Maybe it's much ado about nothing but I'm just curious about it.


Posted by Glenn on December 23, 2006, 3:53 pm
Those of us who grew up sitting on a cold seat at the end of a
path WANT hvac in the toilet. I can't remember ever seeing a
inside toilet that didn't have heat in it.


> For those of you that build or design homes I have a question.
> Why do you,
> or would you, locate a Heating and Air vent to supply air to a
> water closet?
> I mean you have a room with just a toilet in it and hopefully an
> exhaust
> fan,


Posted by Gary KW4Z on December 23, 2006, 4:25 pm
Thanks for the quick answer Glenn but if the water closet or half bath is on
the inside of the home, no adjacent outside walls (I could see if it had an
outside wall, getting cooler, would the seat still get cold and the ambient
air around this area is all the same isn't it?


On 12/23/06 3:53 PM, in article 458d9742$0$5233$4c368faf@roadrunner.com,

> Those of us who grew up sitting on a cold seat at the end of a
> path WANT hvac in the toilet. I can't remember ever seeing a
> inside toilet that didn't have heat in it.
>
>
>> For those of you that build or design homes I have a question.
>> Why do you,
>> or would you, locate a Heating and Air vent to supply air to a
>> water closet?
>> I mean you have a room with just a toilet in it and hopefully an
>> exhaust
>> fan,
>


Posted by Matt Whiting on December 23, 2006, 6:54 pm
Gary KW4Z wrote:
> Thanks for the quick answer Glenn but if the water closet or half bath is on
> the inside of the home, no adjacent outside walls (I could see if it had an
> outside wall, getting cooler, would the seat still get cold and the ambient
> air around this area is all the same isn't it?

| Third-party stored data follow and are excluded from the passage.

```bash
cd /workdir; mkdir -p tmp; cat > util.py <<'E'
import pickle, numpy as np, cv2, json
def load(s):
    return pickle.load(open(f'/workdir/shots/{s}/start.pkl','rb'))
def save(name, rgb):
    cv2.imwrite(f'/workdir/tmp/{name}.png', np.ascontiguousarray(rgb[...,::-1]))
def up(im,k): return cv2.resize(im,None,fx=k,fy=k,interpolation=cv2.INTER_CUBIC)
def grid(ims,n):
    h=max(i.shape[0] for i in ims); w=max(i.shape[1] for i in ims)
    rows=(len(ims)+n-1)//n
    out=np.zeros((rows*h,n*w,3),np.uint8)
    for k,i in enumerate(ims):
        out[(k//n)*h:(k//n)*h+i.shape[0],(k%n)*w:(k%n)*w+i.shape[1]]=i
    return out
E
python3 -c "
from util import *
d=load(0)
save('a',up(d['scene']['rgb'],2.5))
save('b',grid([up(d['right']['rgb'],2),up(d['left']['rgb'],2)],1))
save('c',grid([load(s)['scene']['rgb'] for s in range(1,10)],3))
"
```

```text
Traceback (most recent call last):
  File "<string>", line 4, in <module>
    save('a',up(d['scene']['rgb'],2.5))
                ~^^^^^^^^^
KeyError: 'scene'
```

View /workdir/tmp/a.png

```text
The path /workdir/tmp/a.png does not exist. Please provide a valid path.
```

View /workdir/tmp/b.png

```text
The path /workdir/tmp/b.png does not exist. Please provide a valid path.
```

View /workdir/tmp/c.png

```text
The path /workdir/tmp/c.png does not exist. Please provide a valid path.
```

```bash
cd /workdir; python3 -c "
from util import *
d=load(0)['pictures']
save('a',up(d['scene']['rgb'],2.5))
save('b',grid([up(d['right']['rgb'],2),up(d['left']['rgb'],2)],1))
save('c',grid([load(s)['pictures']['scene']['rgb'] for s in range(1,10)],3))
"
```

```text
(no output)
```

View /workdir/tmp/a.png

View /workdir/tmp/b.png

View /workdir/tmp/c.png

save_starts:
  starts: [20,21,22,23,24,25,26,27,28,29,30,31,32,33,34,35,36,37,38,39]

If the floor below and ceiling above are heated, then a completely
interior bath room probably would not need HVAC, however, this isn't
often the case. And as for your earlier concern about smell, this is
usually not an issue as the volume of the house is so large as to dilute
the bath room air pretty thoroughly. And if the exhaust fan is
operating correctly, their won't be that much nasty air to circulate.
Keep in mind that most forced air HVAC systems only operate for a
relatively short period of time per hour whereas the vent should be
operating continuously while the bathroom is occupied.


Matt

Posted by Art on December 23, 2006, 9:02 pm
Gary KW4Z wrote:
> For those of you that build or design homes I have a question. Why do you,
> or would you, locate a Heating and Air vent to supply air to a water closet?
> I mean you have a room with just a toilet in it and hopefully an exhaust
> fan, which I can see the need for, but then many place a Heating and Air
> vent right there in the same room, near the exhaust fan. I mean, naturally,
> the heating and air vents feed air into the room to be circulated back to
> the Heating and Air return thereby pulling whatever other air exist inside
> the water closet, sometimes not the most desirable air mind you, back into
> the other parts of the house where you wouldn't necessarily want that, less
> than desirable, air?
>
> Is there some code or practice I'm not thinking of or is this just something
> someone hasn't really thought about? If there is no code to the contrary my
> choice is never to place an air source that will be sucked back to the
> return in a room for the purpose of a water closet. Same principal almost
> when you put a vent into a half bath that is located right off the kitchen
> and usually has no outside wall. Why the need for a Heating and Air vent
> there as that room is going to assume the temperature of the area around it
> which is already heated and cooled and thereby you eliminate the possibly
> that you will suck distasteful odors from the half bath through the kitchen
> on their way to the Central Heat and Air return.
>
> Maybe it's much ado about nothing but I'm just curious about it.
>

Don't you like fresh(er) air in there?